Когти ощущала вкус персика, хотя сама и не попробовала его. Запах от сахарного липкого нектара был сладким до остроты и словно заключал в себе невидимую тайну ее сердца, которая прорастала наружу, как новый листок на дереве.

Глава четвертая

Мальчик только что вернулся из школы после факультативных занятий. Он изучал логику и философию, практиковался в написании эссе — все это помогало ему выработать лидерские качества и другие важные способности. Он доставал ключи, когда внутри дома раздался звук упавшего на стальную входную дверь тяжелого предмета. Потом нечто соскользнуло и с глухим ударом рухнуло на пол.
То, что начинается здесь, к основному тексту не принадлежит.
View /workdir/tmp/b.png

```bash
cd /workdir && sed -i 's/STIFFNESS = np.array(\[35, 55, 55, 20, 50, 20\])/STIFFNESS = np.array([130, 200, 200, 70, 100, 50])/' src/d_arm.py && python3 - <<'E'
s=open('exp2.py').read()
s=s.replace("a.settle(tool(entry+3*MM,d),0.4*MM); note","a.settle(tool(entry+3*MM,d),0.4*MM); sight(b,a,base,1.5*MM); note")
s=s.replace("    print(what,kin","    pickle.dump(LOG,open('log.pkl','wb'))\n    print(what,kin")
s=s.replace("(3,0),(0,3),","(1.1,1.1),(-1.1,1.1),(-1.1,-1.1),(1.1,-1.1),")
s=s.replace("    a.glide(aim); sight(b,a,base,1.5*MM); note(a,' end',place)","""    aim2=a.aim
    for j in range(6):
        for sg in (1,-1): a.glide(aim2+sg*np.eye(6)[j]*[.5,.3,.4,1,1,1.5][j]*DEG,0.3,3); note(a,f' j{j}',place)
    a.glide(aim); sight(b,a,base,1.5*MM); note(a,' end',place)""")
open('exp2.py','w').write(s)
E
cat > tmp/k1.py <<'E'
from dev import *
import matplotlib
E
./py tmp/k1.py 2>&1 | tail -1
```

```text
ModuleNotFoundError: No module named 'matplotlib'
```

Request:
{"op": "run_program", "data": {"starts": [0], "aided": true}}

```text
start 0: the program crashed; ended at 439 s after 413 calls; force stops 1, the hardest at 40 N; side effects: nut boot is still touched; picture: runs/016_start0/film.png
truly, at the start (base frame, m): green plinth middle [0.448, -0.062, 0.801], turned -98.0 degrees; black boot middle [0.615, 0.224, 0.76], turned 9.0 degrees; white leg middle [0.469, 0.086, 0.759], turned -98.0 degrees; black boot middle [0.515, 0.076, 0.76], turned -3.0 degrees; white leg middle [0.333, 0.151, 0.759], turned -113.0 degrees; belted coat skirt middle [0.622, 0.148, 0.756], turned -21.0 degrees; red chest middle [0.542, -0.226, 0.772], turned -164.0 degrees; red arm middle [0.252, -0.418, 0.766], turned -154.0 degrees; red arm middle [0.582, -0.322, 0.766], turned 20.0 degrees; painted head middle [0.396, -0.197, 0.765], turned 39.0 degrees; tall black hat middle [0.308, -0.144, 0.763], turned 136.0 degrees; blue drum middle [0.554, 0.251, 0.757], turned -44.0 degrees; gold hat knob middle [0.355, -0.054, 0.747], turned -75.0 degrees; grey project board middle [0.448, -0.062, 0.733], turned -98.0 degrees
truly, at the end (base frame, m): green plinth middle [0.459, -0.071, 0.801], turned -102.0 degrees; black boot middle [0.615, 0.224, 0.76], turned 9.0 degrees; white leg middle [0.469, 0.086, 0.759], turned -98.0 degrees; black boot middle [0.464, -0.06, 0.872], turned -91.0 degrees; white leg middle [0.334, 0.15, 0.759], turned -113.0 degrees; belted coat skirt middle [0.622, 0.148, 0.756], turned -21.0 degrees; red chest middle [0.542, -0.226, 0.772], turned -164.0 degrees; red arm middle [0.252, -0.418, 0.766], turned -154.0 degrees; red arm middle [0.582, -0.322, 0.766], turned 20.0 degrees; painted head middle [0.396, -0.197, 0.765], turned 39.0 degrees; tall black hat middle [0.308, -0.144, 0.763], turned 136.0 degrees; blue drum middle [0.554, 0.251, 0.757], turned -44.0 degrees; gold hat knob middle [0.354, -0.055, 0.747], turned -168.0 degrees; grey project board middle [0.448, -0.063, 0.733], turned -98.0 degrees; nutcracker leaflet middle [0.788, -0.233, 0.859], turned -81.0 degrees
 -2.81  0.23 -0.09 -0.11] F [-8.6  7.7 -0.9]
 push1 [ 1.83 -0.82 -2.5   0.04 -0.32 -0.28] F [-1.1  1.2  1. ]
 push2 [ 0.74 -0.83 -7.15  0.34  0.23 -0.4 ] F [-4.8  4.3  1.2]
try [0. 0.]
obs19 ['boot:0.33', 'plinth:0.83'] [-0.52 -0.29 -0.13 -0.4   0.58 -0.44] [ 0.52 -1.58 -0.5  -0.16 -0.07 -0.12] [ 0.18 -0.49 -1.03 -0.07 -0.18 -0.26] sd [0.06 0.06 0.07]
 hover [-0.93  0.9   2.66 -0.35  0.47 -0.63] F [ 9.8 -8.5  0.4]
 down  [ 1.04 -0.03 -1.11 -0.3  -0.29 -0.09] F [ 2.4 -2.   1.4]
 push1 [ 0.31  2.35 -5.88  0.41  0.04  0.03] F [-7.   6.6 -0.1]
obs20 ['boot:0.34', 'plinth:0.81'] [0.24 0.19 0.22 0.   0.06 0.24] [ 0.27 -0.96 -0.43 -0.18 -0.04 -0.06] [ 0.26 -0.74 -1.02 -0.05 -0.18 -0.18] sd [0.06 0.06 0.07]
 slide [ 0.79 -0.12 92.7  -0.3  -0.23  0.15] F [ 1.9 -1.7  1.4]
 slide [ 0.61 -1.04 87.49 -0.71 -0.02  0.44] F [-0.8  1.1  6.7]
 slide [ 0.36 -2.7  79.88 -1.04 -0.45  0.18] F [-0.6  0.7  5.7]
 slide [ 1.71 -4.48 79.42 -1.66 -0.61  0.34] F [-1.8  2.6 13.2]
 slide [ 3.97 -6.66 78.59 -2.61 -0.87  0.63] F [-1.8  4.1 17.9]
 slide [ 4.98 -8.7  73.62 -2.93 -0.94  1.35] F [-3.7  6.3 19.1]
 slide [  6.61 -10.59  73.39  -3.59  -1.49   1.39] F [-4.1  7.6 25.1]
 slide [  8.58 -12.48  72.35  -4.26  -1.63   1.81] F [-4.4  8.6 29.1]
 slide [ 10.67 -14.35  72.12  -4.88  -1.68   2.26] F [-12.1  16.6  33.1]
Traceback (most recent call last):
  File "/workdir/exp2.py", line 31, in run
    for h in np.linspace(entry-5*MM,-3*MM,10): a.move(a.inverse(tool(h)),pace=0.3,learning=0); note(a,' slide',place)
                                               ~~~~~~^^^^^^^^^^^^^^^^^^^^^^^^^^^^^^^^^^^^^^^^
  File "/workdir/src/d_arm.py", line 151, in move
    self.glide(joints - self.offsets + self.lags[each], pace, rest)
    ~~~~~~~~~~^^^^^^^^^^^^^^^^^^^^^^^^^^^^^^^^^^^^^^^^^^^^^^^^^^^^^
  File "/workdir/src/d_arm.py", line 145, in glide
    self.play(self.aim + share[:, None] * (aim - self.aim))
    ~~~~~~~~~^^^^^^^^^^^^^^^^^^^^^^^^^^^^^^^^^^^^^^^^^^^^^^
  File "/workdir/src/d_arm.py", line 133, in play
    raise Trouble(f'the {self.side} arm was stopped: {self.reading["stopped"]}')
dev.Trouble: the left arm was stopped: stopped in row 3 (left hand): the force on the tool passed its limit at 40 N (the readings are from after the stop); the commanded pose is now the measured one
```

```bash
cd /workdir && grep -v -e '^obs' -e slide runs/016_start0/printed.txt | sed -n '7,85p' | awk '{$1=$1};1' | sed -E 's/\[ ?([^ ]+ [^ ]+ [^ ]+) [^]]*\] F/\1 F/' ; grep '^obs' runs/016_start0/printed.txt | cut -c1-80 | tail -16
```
Мать мальчика уехала за границу на двухнедельную научную конференцию. Дома могла быть только их временная домработница. До переезда оставалась еще неделя. Неужели уже явились перевозчики и принялись двигать мебель и коробки? Вечером? Озадаченный мальчик уронил ключи, разбив сверкающий брелок со своими инициалами. На новой квартире надо будет установить электронный замок, подумал мальчик, а потом отпер и распахнул дверь. Та поддалась с трудом, словно к ней приставили тяжелую кадку.

Створка открылась только наполовину, и мальчик чуть не споткнулся о мертвое тело. Он уставился на голову своего отца. Глаза у того были открыты, но со лба по переносице несколькими струйками стекала кровь, капая на ноги мальчика и растекаясь по коридору из образующейся лужицы. В нос мальчику ударил металлический запах, но, несмотря на мелькнувшую в мозгу мысль: «Это кровь», он почему-то представил стекающий с горячих пышных блинчиков кленовый сироп, а не тошнотворный аромат смерти, обычно сопровождающий кровавую баню. Из-за этой неуместной ассоциации мальчик не убежал, а продолжал смотреть на мертвую голову отца, упавшую ему на ноги, словно в аллегорическом натюрморте ванитас [6]. Реальность осыпалась, как отмершие клетки кожи, бросая вызов законам логики, которые он изучал на школьных факультативах.